The term “people-based marketing” can be downright confusing. Who else would brands be marketing to other than people? The name may not win branding awards, but it’s not completely off-base.
What Is People-Based Marketing?
People-based marketing is perfect cross-device marketing or targeting that reaches real individuals. It describes a fundamental goal of marketers: To seamlessly reach the right people at the right time with the right offer.
To be sure, the industry isn’t quite there yet in its marketing evolution. However, one first step toward achieving this lofty goal is to create a holistic view of an individual.
This view enables marketers to target someone in a more personalized way without the use of third-party cookies, which are nearing their end and offer only a limited picture of a consumer. Marketers can build customer profiles by using their own data and intelligence from outside providers.
People-Based Marketing is Still in Its Infancy
There are third-party technology or data providers that claim they can provide people-based marketing in its most ideal form. To recognize users across devices, many build anonymized profiles from various online and offline identifiers that are associated with the same person—a complex process known as identity resolution.
The problem is that many companies derive identity through probabilistic data, which is created by algorithms and often results in faulty profiles.
An alternative is to use deterministic data that is supplied by a person, like an email address. While accuracy improves, the downside is that scale can be harder to achieve for companies that don’t collect massive amounts of email logins like Google and Facebook.
Fortunately, marketers can begin building profiles with their first-party data. Then, to advance their people-based marketing strategy and reach users across devices, they can enrich this intelligence with third-party data.

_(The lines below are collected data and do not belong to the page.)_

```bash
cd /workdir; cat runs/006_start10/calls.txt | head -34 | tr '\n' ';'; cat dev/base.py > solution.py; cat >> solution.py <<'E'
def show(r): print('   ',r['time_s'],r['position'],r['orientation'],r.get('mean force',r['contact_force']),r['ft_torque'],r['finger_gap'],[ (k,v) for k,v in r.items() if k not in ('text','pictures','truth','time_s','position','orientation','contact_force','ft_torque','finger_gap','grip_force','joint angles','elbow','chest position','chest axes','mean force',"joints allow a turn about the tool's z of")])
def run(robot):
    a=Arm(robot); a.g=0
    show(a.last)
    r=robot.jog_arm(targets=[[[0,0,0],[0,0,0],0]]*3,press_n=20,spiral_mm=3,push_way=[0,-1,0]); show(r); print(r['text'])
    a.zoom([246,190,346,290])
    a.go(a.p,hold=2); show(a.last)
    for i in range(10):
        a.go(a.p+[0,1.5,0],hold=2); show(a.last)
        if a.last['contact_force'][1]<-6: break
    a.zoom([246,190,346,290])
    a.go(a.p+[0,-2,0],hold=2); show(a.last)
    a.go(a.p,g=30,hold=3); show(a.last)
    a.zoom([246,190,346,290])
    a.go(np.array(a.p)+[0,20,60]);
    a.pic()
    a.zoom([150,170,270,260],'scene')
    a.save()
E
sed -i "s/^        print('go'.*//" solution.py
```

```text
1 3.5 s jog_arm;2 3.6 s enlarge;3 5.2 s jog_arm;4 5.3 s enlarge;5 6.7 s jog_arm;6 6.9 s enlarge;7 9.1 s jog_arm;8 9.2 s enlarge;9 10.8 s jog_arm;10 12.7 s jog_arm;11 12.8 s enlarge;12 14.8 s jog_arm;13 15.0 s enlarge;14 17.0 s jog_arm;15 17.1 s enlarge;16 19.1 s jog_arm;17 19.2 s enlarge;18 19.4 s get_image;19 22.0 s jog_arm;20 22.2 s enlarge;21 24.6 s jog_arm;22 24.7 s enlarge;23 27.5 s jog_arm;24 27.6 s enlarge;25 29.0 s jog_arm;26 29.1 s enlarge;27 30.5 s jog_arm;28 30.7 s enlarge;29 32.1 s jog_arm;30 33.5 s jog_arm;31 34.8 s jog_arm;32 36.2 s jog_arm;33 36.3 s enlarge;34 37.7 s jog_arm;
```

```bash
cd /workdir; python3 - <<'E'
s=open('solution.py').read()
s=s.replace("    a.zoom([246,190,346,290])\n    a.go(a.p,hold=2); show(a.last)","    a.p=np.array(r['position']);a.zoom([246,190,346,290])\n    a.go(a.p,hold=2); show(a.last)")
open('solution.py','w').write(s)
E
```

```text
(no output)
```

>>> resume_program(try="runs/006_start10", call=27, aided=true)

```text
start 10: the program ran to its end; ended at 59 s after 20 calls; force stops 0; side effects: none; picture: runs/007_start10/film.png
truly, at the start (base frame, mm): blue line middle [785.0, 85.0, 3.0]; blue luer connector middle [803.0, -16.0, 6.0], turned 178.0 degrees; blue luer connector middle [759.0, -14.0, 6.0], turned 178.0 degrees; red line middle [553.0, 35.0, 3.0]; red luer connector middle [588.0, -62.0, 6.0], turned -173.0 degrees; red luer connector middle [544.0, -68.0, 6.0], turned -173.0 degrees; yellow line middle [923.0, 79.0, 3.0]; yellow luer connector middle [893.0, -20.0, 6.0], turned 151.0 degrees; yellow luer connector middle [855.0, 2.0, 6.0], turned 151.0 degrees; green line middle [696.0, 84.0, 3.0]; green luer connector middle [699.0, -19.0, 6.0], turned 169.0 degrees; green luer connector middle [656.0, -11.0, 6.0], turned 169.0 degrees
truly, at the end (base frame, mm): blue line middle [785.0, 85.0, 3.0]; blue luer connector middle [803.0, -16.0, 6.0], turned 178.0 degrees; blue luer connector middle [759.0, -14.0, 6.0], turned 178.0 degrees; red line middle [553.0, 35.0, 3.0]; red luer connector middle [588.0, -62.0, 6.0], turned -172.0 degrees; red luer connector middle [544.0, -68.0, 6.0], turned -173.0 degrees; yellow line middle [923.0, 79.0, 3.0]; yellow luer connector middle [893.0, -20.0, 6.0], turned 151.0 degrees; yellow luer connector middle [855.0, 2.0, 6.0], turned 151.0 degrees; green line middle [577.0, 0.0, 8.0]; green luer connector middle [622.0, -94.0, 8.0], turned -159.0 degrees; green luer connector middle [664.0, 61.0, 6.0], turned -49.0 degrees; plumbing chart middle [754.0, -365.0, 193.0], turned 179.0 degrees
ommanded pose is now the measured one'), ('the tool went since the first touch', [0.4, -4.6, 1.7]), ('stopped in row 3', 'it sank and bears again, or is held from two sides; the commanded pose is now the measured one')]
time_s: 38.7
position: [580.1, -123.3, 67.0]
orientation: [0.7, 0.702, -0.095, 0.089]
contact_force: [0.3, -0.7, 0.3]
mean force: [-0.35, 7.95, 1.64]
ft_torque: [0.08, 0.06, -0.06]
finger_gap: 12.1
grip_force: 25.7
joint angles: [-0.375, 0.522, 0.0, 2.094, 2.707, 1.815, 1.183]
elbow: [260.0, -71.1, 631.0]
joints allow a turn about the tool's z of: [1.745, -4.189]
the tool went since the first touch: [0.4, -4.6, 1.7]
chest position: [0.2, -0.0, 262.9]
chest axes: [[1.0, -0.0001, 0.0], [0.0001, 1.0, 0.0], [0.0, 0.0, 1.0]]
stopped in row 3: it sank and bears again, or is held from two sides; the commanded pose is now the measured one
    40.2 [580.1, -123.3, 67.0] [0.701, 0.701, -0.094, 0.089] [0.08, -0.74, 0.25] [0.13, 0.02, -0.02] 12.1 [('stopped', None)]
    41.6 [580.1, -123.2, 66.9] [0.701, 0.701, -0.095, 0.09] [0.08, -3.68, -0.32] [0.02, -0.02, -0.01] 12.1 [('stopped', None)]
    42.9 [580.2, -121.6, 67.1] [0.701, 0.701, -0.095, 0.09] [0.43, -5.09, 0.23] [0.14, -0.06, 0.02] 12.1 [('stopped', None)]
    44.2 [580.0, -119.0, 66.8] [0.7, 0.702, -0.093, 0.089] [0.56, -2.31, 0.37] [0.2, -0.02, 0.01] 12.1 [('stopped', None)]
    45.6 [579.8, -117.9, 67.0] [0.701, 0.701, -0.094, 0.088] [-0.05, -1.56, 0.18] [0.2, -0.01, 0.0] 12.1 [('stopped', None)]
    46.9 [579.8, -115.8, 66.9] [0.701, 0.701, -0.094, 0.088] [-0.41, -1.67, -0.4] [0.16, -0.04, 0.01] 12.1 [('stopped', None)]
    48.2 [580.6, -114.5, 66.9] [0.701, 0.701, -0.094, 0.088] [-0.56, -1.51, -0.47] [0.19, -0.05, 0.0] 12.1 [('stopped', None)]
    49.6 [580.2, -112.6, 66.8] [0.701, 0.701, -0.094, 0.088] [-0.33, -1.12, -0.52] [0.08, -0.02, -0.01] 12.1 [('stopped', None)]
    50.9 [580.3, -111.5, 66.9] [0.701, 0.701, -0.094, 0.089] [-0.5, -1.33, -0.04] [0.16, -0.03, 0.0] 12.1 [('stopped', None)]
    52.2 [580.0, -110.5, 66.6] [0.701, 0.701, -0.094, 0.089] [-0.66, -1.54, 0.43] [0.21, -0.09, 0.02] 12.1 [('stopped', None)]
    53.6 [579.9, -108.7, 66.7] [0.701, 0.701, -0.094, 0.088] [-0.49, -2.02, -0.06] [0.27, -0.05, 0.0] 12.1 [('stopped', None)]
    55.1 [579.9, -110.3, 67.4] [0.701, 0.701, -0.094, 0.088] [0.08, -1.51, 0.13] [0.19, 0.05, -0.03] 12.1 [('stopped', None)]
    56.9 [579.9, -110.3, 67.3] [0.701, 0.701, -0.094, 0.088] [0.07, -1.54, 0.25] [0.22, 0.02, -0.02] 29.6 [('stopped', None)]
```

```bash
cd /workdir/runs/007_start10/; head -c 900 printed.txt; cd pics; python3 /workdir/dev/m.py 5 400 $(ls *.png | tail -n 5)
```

A Deeper Dive Into the Data That Fuels People-Based Marketing
First-party data includes email addresses, physical addresses, phone numbers, usernames, and other information that organizations gather themselves through means like:
- Customers’ purchase histories
- Digital interactions consumers have on their websites or mobile apps
- Conversations users have with a call center
- Participation in a loyalty program
Third-party data includes the granular data points that outside companies can collect in real time about what individual users are doing across verticals, industries, and categories.
This kind of intelligence can help brands map behavior to users, which creates a stronger view of marketing customers.
Other data that providers can collect to improve profiles includes:
- Location data
- Demographic data
- IDs for devices that individuals use including tablets, connected TV, mobile, and desktops
Third-Party Data Providers Can Assist With Cross-Device Targeting
Those device IDs are so important to connect with other first-party and third-party data because they enable cross-device targeting. This kind of targeting brings omnichannel marketing to the forefront since valuable information can be appended based on the knowledge of what devices are being used.
It allows brands to reach people using insights like the topics they browse online, what they search for on specific devices, and how they search.
Being able to reach people on their many devices is critical because people are dynamic. They often use multiple devices during a purchase journey, for example. Consumers may start researching a new sofa on a tablet, then continue on their mobile phone, then ultimately make a purchase on their desktop. Likewise, while they may see ads for a sofa on all their devices, they may habitually use only one of them to make purchases.
In addition, people often use devices for specific purposes, and the timing of messages can be key. While they may welcome ads that promote helpful tech products during work hours, they may be less receptive to those that pop up when they’re spending time with their kids.
The Link Between Personalization and People-Based Marketing
Marketers can use all the rich consumer data they’ve collected to tailor campaigns that are centered on an individual. This personalization can come in the form of:
- Offers and content that are most likely to resonate, including retargeting ads
- Ads that arrive during the times consumers will be the most receptive
- Campaigns that reach targets on any device they’re currently using
Personalization is increasingly important to U.S. consumers, as McKinsey reports in a 2021 survey. The management consulting company found consumers associate personalization with “positive experiences of being made to feel special.” Some of its findings include:
- 71% of consumers expect companies to deliver personalized interactions, and 76% get frustrated when they don’t receive them.
- 72% expect the businesses they buy from to recognize them as individuals and know their interests.
- 76% say that receiving personalized communications was a key factor in prompting their consideration of a brand.
Privacy Laws Impact People-Based Marketing
Marketers have a responsibility to collect customer data in a privacy-compliant manner and to safeguard it as well. One way they can accomplish those objectives is by anonymizing personally identifiable information like email addresses before building profiles.
Savvy marketers follow consumer privacy laws like the California Consumer Privacy Act. It gives certain rights to California residents including:
- The right to know about the personal data a business collects and how it is used and shared
- The right, with some exceptions, to have their personal data erased
- The right to opt-out of the sale of their personal data
Abiding by the rules becomes much easier when companies maintain a single profile of customers.
Third-Party Data is Critical for Delivering Good Experiences
People-based marketing aims to give consumers what they crave: Highly personalized content that resonates and seamlessly reaches them where they spend most of their time.
It’s a kind of marketing that challenges brands to look beyond cookies and instead build holistic customer profiles by combining their first-party data with quality third-party intelligence from trusted data providers like ShareThis.